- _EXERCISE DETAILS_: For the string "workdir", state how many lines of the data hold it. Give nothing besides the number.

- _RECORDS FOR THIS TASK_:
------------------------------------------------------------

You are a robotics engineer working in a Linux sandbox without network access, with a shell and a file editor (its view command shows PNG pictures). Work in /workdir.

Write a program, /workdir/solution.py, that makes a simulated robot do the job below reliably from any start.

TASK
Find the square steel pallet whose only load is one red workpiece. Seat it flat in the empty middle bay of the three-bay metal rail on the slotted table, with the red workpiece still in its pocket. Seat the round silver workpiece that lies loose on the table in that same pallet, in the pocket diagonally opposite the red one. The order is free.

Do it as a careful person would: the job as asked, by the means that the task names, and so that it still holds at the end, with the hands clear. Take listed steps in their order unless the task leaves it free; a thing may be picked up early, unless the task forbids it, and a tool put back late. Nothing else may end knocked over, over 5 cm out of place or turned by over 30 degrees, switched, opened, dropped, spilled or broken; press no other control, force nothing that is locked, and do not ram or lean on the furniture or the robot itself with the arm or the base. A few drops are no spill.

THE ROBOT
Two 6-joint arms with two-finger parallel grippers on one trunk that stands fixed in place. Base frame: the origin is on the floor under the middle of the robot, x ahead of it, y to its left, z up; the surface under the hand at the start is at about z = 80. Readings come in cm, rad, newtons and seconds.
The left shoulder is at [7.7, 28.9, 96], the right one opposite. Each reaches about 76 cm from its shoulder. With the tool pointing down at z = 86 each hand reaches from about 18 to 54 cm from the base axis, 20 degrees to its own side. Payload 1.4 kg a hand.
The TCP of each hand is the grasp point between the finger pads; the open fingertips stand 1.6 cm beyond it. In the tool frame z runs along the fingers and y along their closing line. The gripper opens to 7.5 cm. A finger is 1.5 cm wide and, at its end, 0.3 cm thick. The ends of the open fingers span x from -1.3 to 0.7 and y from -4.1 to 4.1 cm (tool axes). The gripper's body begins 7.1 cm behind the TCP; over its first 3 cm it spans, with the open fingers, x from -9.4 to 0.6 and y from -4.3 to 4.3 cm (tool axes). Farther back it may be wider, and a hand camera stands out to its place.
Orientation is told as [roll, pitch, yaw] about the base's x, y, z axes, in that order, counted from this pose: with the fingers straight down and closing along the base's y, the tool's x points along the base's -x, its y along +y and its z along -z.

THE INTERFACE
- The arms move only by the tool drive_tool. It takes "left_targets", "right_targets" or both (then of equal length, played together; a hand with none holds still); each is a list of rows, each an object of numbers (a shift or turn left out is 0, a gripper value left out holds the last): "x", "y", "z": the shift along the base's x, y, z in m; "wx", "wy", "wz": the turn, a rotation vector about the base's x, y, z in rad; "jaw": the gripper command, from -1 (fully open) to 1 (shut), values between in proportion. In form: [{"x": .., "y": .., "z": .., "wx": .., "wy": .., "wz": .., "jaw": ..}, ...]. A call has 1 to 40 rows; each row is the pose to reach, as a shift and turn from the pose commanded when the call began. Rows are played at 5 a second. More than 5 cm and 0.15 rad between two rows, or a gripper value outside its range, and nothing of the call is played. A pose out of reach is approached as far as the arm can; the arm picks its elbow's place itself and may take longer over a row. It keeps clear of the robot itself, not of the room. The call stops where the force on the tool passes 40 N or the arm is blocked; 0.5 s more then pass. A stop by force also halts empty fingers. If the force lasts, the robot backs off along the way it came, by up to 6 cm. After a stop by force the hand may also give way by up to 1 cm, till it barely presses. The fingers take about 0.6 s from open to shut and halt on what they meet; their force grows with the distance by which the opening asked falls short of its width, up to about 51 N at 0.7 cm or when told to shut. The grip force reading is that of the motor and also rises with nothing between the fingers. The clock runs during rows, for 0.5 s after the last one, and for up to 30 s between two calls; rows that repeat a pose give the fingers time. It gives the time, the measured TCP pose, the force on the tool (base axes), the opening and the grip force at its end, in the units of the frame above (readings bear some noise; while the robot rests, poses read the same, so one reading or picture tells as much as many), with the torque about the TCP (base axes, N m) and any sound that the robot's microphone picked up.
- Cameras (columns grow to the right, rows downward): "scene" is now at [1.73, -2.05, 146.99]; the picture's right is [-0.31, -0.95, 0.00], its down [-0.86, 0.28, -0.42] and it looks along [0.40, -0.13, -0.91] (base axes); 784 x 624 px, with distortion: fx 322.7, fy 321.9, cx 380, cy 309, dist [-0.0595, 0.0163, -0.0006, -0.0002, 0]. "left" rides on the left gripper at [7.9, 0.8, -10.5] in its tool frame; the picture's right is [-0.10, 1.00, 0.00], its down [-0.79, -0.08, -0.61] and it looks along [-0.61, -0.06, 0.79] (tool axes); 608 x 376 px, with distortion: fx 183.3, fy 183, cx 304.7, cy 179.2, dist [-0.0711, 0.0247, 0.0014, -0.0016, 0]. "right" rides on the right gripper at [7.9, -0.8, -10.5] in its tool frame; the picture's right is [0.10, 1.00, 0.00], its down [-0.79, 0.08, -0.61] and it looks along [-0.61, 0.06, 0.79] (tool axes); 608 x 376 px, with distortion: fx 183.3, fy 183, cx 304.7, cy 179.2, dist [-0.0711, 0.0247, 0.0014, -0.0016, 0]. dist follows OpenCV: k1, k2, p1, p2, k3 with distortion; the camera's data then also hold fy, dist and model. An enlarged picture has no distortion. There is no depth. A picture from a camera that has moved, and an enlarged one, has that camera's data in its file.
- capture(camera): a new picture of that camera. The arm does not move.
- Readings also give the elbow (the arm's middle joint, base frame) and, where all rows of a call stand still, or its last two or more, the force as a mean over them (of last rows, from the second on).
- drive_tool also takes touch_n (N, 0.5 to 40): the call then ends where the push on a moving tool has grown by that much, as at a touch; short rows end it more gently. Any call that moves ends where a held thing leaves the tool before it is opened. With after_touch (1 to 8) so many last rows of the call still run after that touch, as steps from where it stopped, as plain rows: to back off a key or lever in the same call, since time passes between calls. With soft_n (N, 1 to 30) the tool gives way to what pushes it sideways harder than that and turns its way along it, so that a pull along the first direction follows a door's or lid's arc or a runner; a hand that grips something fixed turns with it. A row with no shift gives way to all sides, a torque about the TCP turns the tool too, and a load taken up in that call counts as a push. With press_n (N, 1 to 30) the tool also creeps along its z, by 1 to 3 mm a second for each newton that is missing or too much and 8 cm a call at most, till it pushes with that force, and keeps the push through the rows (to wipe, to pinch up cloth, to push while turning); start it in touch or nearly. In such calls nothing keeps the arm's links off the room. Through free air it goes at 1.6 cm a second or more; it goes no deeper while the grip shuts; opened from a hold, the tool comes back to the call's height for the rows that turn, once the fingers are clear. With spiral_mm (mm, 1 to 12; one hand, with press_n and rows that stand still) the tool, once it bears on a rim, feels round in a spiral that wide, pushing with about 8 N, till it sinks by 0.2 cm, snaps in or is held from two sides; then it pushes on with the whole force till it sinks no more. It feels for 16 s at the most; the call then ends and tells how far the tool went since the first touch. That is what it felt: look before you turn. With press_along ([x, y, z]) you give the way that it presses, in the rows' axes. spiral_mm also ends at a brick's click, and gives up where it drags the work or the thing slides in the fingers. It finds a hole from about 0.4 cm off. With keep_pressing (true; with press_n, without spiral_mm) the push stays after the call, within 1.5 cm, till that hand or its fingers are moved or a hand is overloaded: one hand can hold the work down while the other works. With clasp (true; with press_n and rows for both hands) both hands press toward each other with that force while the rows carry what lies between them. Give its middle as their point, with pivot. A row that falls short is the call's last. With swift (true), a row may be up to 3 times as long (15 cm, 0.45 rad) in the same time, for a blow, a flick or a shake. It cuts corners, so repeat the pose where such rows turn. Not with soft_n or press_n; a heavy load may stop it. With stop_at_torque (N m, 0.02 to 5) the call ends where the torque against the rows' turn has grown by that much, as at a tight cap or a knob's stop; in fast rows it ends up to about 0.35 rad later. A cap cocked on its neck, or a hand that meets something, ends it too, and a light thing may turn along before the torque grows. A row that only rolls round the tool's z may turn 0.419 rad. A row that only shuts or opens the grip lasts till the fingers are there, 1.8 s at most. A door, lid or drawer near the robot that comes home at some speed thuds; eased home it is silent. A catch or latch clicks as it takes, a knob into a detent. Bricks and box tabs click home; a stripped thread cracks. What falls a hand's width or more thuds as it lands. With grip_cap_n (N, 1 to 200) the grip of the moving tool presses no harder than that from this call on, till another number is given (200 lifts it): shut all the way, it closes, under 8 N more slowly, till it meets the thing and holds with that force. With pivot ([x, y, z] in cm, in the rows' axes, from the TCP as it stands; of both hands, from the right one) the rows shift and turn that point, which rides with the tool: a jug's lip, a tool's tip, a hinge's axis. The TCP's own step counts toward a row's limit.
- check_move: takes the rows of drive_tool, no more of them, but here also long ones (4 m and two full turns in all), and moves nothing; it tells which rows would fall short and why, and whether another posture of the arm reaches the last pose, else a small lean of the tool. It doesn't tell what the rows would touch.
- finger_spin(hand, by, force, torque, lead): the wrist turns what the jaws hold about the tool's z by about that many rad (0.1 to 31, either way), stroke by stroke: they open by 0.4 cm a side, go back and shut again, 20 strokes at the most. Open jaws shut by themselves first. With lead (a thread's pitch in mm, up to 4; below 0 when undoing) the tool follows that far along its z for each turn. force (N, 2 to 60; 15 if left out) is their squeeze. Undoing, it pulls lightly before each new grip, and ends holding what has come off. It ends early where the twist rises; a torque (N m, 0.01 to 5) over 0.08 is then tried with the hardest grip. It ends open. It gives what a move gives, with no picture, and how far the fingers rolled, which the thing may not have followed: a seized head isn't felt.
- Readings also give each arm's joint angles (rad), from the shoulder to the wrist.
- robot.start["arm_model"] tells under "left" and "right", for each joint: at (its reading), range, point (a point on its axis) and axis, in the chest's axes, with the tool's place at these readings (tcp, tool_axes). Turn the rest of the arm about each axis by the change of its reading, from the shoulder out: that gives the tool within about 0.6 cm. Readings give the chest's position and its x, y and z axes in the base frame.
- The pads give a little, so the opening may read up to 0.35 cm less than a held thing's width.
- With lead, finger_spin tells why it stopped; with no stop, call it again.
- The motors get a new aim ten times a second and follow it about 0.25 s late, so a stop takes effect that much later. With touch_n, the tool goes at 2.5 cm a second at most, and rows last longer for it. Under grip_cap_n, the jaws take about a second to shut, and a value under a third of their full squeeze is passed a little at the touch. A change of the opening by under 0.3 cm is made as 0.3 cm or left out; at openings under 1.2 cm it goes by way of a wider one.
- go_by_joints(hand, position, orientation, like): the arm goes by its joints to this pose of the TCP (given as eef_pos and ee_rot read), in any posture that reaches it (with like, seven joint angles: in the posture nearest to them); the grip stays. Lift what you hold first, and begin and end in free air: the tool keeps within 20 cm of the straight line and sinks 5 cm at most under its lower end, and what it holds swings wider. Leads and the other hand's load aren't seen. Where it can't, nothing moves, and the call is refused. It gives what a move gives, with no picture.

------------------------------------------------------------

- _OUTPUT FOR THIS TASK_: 2